Dès les premiers jours, les opposants ont engagé un vigoureux débat sur les coûts et bénéfices de ces décisions surtout sur celles qui favorisaient les riches. Ils ont souligné, entre autres, que ces derniers étaient vraiment gâtés puisqu’en plus ils bénéficiaient de nouvelles mesures diminuant la taxe sur les gains capitaux. Ils ont démontré que ces décisions augmenteraient appréciablement l’inégalité entre les Américains et iraient à l’encontre du principe de la distribution des richesses par un gouvernement. Ils ont même évoqué un danger possible à la sécurité nationale.
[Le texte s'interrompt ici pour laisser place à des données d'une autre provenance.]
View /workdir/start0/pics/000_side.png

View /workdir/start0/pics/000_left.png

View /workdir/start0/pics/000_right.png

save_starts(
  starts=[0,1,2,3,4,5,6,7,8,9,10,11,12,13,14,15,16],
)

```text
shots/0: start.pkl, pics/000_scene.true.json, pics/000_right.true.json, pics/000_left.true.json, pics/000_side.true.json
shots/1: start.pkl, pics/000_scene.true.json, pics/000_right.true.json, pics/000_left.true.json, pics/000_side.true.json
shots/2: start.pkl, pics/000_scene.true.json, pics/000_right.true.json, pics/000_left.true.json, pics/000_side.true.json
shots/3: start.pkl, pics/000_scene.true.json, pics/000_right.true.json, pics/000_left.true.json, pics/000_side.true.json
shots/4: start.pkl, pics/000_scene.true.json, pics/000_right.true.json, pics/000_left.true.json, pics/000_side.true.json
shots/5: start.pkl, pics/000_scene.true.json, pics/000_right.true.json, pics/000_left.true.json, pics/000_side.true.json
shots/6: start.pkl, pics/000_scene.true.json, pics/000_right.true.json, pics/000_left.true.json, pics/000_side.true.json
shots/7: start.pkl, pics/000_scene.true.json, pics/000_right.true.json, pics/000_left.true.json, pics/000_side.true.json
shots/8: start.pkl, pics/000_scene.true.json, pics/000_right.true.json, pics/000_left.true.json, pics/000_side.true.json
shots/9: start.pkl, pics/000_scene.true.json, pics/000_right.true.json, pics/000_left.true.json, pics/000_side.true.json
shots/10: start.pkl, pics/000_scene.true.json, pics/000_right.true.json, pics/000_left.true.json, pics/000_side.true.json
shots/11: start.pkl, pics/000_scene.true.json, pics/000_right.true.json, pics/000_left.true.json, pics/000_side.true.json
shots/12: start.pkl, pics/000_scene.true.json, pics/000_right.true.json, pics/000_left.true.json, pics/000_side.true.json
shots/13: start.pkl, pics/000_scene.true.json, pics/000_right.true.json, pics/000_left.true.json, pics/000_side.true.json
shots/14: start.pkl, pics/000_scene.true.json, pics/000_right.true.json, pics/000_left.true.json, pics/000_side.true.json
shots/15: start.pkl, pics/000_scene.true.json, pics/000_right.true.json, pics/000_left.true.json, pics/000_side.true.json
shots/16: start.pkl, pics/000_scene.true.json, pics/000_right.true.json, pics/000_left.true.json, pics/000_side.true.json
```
Quelques années plus tard, GWBush et son vice-président Dick Cheney ont affirmé qu’effectivement les diminutions des taux d’impôts s’étaient payées d’elles-mêmes. Ces affirmations gratuites ont été contredites par le Département du trésor américain qui a déclaré n’avoir pas de preuves concrètes démontrant leur véracité puisque les revenus d’impôt depuis 2001, sauf en 2007, ont été inférieurs à la moyenne de 8,4 % du PIB des trente dernières années.

Par ailleurs, la dette américaine a littéralement explosée. Les coupures de taxes de Bush y ont ajouté 1,6 trillions de $, sans compter les intérêts. Mais elles ne sont pas le plus grand contributeur à cette augmentation de la dette puisque l’accroissement des dépenses les surpasse. L’incapacité ou le non-vouloir des présidents Bush et Obama à réduire les dépenses est donc aussi à blâmer.

Aujourd’hui, la dette américaine est de 16 359 000 000 000 $. Elle était de 5,94 trillions $ lorsque GWBush devint président et avait atteint 12,3 trillions $ à la venue d’Obama. Selon les économistes et experts financiers, cet accroissement rapide devient intolérable car il est un danger non seulement pour l’économie des USA mais pour celle du monde.

Depuis la crise bancaire, les mesures temporaires d’injection de capitaux dans les banques et la diminution des taux d’intérêts ont eu des effets positifs aux USA. Le taux de chômage a diminué de 9,8 % à 7,7 % durant le deux dernières années. En novembre 2012, l’emploi a grimpé de 147 000 emplois (pour un 15ième mois consécutif). Il y a aussi le fait que des compagnies américaines comme Apple viennent tout juste de décider de rapatrier une partie de la fabrication de leurs produits sur le sol américain. Cela va dans le bon sens.

Malgré ces indications, plusieurs experts craignent cependant le pire puisque l’économie mondiale dépend du consommateur américain comme une source importante de sa demande. Ils s’inquiètent du faible taux de croissance des USA et de la diminution de celle de la zone euro, du Japon et d’ailleurs qui ajoutent au problème. Même les pays en développement qui profitaient d’une économie de plus en plus forte pour se développer sont aujourd’hui affectés par des ralentissements de production. L’emploi et la qualité de vie en souffrent un peu partout.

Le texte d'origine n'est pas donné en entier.